Bone fractures remain a serious health concern over years which impair the organs and cause trauma and economic losses to the patients. Conventionally used orthopedic implant materials such as stainless steels, Co-Cr alloys and Ti based alloys for treatment of fractures render stress shielding effect due to disparity in the elastic modulus of natural bones and these materials. Thus, in many cases, these implants need to be removed via another surgery [1]. Mg-based alloys have become promising candidates for these applications owing to their excellent biomechanical characteristics. These alloys have density and modulus close to that of the natural bones. Nevertheless, the depletion of mechanical properties of Mg-alloys due to their accelerated degradation in bodily fluids hinders their biomedical applications. Alloying with elements like Ca, Mn, Sn, Zr, etc. and thermomechanical processing of these alloys considerably enhance their biomechanical properties [2,3]. This study attempts to elucidate the variation in mechanical and degradation properties of Mg-Zn alloys upon alloying with Ca and Sn.

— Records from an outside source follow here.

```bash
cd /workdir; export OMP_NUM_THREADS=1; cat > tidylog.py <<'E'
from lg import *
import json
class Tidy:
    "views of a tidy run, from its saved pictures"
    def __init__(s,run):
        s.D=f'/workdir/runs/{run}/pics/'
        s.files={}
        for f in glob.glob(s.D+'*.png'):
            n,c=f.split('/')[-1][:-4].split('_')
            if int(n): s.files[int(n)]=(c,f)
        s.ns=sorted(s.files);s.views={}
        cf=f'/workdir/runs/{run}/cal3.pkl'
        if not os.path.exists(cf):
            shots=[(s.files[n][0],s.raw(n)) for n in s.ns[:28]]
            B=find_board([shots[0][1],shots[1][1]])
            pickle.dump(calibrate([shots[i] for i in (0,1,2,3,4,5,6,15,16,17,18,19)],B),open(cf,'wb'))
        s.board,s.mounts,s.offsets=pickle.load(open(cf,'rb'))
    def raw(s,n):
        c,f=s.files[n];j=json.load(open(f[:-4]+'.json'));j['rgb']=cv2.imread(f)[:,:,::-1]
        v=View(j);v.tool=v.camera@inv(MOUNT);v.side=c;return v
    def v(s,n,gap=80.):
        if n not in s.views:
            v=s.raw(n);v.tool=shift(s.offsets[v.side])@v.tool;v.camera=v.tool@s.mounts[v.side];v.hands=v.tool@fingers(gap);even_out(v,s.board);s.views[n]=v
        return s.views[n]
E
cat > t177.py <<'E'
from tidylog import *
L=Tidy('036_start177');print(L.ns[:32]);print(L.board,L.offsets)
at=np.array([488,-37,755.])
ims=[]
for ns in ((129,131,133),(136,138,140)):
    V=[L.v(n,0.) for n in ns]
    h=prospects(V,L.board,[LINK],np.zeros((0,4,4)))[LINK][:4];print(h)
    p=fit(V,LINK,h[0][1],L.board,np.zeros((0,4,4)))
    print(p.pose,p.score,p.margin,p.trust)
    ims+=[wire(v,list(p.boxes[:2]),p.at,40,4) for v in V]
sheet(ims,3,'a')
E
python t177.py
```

In this study, the effect of Ca addition on the microstructure and deformation properties of Mg-Zn alloys has been studied by varying the Ca content from 0 to 1 wt.%. The Mg-Zn-Ca alloys were prepared by gravity casting and were then investigated for the microstructural evolution using scanning electron microscopy (coupled with energy dispersive spectroscopy), X-ray diffraction and 3D X-ray tomography. It has been found that MgZn phase is formed in Mg-Zn alloy along with the α-Mg matrix and upon Ca addition, this MgZn phase converts to Ca₂Mg₆Zn₃, and its fraction increases with increase in Ca content due to limited Ca solubility in Mg. This Ca₂Mg₆Zn₃ also forms an interconnected 3D network along the grain boundaries as its fraction increases. Uniaxial compression test showed an increase in the compressive strength with Ca addition till 0.4 wt.% attributed to the precipitation strengthening, which subsequently decreased upon further increase in Ca till 1 wt.% because of the easy crack propagation through the interconnected network. A similar trend was observed for the ductility as well. The effects of Sn addition on the microstructure, mechanical and degradation properties of Mg-Zn-Ca alloys have also been studied. Addition of Sn resulted in the improvement in mechanical as well as degradation behavior. The effect of thermomechanical treatment on these alloys has been evaluated and will be discussed.

References

[1] V. Tsakiris, C. Tardei, F.M. Clicinschi, Journal of Magnesium and Alloys, 2021, 9, 1884–1905.

[2] D. Bairagi, S. Mandal, Journal of Magnesium and Alloys, 2022, 10, 627–669.

[3] J. Chen, L. Tan, X. Yu, I.P. Etim, M. Ibrahim, K. Yang, J Mech Behav Biomed Mater, 2018, 87, 68–79.